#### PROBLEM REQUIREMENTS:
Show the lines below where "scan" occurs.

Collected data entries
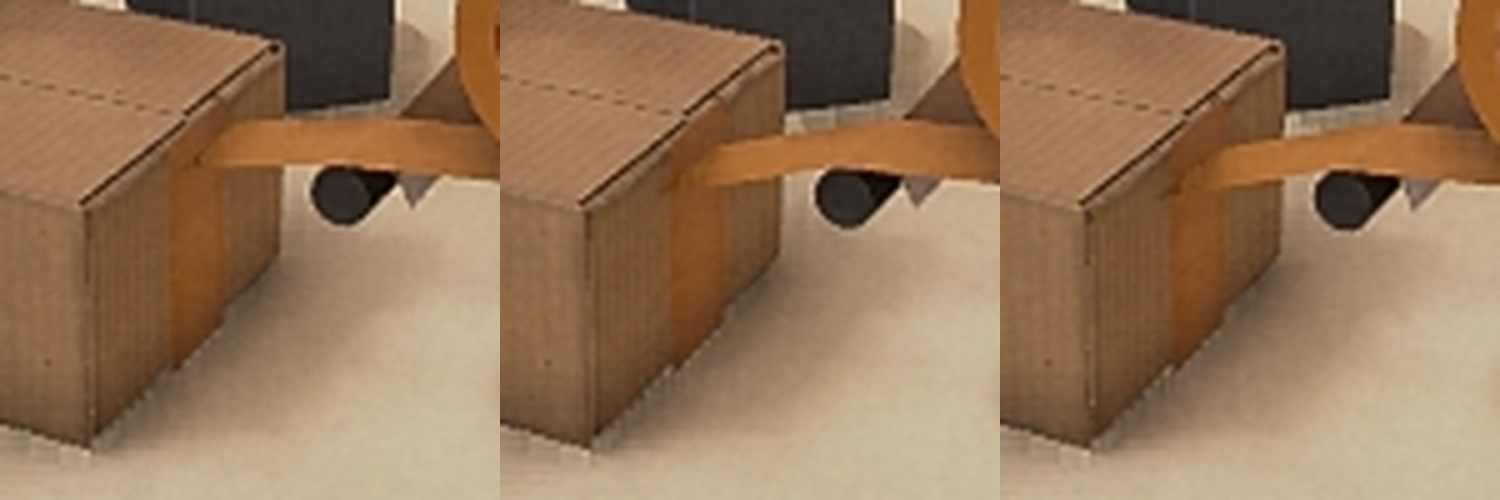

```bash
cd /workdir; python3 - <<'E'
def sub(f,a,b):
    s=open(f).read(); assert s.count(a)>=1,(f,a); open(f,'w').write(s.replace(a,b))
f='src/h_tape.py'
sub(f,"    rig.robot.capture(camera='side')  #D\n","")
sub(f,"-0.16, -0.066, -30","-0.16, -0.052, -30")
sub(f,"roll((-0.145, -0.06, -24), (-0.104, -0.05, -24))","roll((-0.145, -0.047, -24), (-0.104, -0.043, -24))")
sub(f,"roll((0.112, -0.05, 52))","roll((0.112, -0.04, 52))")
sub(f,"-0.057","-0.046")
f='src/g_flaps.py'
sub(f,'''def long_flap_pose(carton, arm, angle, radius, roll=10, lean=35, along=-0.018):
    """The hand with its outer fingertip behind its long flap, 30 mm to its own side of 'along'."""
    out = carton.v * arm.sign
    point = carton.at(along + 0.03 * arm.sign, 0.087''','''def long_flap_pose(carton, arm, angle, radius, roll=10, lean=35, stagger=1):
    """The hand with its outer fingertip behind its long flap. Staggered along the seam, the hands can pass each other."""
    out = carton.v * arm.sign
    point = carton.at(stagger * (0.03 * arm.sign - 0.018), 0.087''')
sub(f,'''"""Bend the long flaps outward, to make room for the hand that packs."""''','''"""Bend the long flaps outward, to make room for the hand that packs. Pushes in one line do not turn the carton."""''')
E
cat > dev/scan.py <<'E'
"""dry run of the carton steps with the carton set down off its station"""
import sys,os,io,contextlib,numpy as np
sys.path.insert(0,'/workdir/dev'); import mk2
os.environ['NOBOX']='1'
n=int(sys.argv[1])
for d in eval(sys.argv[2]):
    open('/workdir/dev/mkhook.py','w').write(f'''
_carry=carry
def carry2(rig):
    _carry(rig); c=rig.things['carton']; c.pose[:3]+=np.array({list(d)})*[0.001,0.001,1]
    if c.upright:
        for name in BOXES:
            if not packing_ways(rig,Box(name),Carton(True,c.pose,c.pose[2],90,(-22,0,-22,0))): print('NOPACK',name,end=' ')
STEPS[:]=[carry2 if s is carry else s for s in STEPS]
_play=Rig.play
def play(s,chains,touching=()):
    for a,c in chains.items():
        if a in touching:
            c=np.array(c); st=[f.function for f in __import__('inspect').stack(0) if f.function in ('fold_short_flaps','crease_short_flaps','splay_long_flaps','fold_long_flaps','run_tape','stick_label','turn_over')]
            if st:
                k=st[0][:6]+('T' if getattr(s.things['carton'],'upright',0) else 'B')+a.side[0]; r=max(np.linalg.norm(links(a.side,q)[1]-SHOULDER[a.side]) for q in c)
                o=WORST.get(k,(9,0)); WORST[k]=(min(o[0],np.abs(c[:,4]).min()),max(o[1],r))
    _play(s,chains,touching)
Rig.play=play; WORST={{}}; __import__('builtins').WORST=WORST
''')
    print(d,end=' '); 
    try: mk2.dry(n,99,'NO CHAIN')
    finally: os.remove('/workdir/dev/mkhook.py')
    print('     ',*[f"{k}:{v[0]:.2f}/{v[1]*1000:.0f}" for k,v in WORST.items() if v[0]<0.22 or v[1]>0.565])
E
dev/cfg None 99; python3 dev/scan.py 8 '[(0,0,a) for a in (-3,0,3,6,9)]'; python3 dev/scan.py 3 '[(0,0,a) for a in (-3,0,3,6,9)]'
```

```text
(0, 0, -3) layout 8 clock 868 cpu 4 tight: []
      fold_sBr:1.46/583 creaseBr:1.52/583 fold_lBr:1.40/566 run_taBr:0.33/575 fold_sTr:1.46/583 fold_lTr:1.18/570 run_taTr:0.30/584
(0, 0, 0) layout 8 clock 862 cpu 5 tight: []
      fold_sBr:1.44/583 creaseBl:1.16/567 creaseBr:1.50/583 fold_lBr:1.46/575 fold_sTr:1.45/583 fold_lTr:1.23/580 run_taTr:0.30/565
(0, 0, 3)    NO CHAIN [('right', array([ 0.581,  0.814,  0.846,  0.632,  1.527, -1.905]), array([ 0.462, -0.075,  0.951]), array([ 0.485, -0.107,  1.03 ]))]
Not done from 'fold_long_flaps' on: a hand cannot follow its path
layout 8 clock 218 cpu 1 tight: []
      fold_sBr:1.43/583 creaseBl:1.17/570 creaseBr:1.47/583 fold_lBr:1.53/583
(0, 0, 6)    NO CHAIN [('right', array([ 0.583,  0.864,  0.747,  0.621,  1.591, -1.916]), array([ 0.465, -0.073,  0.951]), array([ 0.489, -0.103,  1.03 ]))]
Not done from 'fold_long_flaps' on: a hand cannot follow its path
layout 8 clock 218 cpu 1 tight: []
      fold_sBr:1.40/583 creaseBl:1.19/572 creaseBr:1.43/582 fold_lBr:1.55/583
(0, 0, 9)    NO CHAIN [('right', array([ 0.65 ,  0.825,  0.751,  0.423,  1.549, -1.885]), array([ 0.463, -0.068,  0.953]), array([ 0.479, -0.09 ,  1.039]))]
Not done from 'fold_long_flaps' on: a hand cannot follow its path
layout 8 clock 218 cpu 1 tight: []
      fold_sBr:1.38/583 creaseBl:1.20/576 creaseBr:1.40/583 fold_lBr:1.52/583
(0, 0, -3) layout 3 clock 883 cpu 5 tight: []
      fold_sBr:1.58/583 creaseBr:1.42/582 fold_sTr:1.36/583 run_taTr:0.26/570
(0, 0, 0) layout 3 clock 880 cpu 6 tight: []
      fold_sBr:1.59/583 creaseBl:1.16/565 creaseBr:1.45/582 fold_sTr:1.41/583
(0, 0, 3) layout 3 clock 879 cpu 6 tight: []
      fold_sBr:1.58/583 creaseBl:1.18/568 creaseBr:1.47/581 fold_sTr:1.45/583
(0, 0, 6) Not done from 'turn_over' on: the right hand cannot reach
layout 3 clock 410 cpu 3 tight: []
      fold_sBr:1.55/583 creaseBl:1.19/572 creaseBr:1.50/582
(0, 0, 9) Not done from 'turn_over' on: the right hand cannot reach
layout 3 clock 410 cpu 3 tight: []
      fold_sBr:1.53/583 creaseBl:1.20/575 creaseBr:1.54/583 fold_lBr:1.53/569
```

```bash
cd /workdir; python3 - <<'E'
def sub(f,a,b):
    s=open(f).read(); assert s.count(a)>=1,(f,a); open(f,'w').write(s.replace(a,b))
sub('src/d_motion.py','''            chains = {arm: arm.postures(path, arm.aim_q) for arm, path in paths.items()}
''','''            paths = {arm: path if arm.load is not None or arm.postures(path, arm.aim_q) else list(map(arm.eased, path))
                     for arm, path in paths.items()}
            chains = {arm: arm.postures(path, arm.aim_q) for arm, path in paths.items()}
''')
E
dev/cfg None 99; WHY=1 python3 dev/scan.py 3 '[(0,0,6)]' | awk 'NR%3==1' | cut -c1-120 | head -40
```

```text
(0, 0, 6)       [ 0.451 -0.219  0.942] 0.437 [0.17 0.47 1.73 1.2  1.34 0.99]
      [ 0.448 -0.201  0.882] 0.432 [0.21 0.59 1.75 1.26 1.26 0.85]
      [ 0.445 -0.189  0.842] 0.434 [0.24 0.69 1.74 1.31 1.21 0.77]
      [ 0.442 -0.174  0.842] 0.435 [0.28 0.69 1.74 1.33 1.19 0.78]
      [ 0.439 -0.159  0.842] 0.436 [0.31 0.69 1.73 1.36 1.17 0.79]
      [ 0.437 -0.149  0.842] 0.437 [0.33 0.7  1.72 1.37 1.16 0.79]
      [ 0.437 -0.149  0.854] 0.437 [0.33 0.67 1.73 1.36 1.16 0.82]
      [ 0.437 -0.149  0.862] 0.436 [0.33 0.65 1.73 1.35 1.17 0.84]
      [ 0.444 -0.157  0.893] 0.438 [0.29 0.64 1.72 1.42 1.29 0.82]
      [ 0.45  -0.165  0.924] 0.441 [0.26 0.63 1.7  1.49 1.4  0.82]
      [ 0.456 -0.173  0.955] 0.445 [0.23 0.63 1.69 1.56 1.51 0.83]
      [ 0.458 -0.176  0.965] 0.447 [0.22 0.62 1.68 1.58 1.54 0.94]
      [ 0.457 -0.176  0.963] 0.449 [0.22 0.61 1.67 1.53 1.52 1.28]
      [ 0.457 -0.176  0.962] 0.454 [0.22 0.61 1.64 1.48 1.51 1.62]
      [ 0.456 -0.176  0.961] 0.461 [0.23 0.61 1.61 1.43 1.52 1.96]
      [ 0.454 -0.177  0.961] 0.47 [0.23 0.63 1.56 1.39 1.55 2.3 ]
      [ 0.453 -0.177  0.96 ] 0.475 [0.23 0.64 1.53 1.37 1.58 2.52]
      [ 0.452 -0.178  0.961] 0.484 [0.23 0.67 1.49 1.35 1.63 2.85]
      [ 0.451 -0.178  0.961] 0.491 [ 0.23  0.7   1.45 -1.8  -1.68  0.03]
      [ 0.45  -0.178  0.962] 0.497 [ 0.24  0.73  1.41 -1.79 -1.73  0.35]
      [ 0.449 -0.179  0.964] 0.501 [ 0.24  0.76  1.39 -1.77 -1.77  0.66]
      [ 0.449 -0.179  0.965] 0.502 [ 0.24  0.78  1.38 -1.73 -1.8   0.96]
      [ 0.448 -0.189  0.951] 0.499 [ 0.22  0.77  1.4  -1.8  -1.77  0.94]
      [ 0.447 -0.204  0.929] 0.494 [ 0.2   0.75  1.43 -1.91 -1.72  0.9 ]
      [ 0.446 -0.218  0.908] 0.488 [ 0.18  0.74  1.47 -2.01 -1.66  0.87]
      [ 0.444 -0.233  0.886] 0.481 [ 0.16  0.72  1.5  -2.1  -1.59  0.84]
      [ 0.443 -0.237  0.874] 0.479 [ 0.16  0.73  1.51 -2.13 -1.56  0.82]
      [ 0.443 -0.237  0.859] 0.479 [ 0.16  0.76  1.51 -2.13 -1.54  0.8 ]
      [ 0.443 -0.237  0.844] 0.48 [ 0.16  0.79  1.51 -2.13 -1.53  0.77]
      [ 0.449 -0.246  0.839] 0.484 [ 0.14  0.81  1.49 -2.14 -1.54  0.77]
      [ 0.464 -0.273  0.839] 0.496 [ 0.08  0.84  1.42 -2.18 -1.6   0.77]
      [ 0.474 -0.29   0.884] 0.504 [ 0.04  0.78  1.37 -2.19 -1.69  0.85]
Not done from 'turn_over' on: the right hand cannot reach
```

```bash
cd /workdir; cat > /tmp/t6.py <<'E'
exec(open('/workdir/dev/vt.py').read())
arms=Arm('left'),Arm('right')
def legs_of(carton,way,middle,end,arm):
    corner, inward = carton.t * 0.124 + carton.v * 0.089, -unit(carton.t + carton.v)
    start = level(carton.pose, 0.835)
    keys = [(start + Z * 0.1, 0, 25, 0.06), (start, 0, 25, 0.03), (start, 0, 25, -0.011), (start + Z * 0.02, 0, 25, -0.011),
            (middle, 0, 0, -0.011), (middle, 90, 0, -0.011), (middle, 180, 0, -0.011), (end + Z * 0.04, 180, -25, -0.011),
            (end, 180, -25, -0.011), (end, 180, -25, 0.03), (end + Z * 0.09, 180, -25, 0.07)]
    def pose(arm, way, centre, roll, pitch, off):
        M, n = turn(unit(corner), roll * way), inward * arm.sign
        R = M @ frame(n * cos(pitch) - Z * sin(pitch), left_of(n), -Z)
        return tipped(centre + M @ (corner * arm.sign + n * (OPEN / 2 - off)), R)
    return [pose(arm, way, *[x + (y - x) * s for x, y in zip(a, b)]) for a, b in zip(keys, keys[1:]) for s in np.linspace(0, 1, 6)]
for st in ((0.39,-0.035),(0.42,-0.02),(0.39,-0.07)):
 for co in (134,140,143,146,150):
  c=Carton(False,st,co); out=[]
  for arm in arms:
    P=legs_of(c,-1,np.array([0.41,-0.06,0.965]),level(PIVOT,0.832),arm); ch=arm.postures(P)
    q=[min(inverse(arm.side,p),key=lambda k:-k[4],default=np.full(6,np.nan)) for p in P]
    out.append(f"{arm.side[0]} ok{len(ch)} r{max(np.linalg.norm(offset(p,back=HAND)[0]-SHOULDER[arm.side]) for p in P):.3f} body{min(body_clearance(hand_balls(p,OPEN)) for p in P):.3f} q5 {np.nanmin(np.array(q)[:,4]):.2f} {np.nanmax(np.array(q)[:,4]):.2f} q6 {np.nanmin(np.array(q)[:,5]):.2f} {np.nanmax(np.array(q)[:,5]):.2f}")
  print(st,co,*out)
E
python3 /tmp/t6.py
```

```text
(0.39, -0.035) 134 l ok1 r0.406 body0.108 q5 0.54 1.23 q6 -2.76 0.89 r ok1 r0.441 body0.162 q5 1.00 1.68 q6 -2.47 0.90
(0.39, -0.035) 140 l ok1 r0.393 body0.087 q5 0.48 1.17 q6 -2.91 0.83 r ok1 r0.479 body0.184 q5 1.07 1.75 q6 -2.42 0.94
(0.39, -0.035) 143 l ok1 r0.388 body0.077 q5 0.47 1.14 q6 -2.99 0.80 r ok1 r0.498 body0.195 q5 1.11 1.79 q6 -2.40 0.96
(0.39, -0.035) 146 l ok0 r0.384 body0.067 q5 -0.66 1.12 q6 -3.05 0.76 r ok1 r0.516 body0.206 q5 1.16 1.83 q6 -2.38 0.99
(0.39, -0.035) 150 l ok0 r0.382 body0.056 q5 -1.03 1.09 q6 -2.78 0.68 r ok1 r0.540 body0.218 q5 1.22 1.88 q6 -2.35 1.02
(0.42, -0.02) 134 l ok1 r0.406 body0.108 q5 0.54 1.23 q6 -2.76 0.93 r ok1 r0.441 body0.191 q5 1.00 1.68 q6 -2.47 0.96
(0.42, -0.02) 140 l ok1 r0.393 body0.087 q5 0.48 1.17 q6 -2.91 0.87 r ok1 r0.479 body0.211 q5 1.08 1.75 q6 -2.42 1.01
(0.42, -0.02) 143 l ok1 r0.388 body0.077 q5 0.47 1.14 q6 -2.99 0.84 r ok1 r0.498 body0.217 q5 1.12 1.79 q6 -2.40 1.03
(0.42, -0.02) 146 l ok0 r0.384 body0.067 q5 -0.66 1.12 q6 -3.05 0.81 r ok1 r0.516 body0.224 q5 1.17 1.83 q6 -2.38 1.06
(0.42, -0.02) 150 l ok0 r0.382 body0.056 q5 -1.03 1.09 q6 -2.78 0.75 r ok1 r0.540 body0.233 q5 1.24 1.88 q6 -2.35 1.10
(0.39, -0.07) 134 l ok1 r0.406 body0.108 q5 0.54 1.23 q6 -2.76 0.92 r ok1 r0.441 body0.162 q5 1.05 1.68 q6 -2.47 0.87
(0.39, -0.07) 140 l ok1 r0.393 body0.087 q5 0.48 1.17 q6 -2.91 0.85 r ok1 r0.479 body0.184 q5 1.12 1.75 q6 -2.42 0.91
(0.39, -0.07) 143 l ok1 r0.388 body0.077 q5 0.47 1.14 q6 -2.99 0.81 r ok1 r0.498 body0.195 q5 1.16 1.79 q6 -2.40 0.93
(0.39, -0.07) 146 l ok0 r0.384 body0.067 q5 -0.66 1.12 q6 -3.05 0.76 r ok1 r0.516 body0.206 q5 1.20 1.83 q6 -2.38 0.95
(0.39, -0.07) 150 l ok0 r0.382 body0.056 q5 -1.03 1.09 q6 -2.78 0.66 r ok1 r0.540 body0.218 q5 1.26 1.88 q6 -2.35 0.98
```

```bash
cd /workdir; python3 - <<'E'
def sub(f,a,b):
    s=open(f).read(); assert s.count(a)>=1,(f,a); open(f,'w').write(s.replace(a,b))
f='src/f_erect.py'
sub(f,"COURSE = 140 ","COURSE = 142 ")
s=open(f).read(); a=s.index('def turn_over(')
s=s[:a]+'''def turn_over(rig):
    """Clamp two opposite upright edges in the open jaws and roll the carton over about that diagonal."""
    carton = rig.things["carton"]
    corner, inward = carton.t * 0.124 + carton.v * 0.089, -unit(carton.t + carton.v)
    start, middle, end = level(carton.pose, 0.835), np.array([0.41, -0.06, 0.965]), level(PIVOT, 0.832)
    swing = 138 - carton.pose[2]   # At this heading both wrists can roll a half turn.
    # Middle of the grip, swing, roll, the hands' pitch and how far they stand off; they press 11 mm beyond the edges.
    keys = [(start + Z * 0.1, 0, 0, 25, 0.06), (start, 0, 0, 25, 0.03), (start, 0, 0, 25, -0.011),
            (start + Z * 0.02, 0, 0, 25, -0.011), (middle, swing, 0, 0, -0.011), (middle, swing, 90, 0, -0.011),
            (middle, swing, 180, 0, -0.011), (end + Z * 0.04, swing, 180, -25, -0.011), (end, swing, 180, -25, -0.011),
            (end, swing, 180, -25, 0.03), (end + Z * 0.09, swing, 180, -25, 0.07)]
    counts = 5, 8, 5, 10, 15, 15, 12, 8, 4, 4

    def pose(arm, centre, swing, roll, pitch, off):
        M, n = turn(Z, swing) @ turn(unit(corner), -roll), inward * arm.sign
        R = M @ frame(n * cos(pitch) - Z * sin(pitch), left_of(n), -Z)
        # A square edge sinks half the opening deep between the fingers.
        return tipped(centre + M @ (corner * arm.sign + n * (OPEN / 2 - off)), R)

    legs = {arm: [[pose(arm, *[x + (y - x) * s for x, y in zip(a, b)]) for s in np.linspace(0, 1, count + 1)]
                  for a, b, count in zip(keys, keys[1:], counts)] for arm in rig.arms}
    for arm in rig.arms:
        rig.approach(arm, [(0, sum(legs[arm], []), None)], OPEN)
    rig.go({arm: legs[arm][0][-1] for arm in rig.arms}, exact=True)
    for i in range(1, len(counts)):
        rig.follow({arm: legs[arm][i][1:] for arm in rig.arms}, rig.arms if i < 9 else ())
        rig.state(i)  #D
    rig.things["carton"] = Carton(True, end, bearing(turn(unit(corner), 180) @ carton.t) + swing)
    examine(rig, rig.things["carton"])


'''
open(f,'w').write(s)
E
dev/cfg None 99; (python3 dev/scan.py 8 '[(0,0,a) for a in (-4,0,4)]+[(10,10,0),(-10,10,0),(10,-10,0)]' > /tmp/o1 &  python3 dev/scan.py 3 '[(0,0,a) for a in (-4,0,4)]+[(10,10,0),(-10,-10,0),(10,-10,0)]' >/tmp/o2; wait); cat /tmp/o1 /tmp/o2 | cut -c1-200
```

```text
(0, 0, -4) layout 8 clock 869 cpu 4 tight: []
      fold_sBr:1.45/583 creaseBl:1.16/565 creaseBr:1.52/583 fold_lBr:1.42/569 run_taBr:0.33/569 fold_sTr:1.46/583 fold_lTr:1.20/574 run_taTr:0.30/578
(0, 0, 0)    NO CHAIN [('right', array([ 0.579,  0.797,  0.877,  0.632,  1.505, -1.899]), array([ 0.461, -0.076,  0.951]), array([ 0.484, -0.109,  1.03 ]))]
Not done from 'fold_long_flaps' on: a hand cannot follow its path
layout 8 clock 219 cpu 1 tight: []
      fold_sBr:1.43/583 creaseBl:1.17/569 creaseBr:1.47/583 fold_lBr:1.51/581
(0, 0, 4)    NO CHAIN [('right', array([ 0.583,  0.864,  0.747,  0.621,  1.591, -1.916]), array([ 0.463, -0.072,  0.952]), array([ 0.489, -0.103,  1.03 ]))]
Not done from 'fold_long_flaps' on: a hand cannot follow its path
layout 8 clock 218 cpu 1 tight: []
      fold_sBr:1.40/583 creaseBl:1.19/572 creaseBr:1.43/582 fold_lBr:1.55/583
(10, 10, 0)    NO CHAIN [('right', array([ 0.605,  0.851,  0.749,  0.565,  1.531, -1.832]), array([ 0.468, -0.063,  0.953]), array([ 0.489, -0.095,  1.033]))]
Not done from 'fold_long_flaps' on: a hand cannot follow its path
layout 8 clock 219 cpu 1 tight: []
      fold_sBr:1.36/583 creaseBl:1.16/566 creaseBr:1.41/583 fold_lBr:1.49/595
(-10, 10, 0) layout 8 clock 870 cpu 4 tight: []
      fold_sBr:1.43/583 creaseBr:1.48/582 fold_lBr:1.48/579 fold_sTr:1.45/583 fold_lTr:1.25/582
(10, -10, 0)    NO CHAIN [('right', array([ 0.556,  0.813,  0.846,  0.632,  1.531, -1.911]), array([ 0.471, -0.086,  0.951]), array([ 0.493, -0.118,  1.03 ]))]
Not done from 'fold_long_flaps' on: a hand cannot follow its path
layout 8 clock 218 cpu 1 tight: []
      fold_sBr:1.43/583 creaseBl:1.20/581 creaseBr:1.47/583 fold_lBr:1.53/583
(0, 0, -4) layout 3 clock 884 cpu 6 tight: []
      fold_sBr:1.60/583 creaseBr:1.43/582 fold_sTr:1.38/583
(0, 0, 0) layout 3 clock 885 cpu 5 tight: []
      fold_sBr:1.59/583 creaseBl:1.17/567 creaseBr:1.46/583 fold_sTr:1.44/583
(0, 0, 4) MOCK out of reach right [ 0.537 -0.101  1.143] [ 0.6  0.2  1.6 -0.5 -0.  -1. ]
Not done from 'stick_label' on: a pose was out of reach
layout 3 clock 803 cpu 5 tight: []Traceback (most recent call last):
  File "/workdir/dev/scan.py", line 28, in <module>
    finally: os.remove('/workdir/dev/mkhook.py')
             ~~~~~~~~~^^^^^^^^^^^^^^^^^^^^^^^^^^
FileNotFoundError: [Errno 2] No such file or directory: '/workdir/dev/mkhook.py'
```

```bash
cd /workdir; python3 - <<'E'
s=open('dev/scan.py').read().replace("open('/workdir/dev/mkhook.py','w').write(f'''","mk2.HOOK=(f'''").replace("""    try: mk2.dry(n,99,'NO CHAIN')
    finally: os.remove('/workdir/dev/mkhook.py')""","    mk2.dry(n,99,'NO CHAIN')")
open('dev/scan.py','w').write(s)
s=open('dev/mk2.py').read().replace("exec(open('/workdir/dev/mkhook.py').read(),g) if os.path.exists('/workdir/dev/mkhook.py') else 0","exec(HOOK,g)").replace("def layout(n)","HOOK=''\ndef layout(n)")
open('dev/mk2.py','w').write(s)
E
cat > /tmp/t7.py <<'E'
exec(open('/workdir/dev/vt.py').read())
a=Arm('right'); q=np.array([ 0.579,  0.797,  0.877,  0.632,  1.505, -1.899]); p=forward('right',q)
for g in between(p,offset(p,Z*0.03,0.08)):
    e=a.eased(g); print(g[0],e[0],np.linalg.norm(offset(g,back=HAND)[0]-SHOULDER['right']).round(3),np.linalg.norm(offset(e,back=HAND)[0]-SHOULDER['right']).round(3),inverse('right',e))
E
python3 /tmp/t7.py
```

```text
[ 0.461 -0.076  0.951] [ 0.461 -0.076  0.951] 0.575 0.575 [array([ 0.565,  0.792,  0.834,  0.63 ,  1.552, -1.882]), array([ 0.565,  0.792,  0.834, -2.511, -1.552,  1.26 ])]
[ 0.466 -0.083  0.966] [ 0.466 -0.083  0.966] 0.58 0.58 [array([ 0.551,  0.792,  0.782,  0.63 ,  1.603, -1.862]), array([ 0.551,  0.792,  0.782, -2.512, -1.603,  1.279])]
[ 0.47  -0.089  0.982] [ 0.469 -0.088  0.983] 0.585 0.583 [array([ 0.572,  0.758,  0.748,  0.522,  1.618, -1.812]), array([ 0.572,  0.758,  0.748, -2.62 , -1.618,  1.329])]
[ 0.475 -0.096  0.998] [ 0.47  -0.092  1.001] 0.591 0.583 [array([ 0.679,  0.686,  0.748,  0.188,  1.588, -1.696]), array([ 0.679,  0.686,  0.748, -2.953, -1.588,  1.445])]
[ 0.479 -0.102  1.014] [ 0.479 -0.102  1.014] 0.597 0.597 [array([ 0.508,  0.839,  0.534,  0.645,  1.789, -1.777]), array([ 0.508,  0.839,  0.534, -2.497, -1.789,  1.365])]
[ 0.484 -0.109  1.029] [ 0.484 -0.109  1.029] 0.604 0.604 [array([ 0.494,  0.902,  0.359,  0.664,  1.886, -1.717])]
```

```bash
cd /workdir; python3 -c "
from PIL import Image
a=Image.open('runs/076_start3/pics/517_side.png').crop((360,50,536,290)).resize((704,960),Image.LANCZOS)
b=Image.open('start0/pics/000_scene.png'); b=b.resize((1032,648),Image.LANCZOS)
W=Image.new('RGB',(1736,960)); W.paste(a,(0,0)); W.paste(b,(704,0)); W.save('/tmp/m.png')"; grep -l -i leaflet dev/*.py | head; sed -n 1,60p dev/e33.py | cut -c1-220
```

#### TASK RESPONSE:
cat > dev/scan.py <<'E'
dev/cfg None 99; python3 dev/scan.py 8 '[(0,0,a) for a in (-3,0,3,6,9)]'; python3 dev/scan.py 3 '[(0,0,a) for a in (-3,0,3,6,9)]'
dev/cfg None 99; WHY=1 python3 dev/scan.py 3 '[(0,0,6)]' | awk 'NR%3==1' | cut -c1-120 | head -40
dev/cfg None 99; (python3 dev/scan.py 8 '[(0,0,a) for a in (-4,0,4)]+[(10,10,0),(-10,10,0),(10,-10,0)]' > /tmp/o1 &  python3 dev/scan.py 3 '[(0,0,a) for a in (-4,0,4)]+[(10,10,0),(-10,-10,0),(10,-10,0)]' >/tmp/o2; wait); cat /tmp/o1 /tmp/o2 | cut -c1-200
  File "/workdir/dev/scan.py", line 28, in <module>
s=open('dev/scan.py').read().replace("open('/workdir/dev/mkhook.py','w').write(f'''","mk2.HOOK=(f'''").replace("""    try: mk2.dry(n,99,'NO CHAIN')
open('dev/scan.py','w').write(s)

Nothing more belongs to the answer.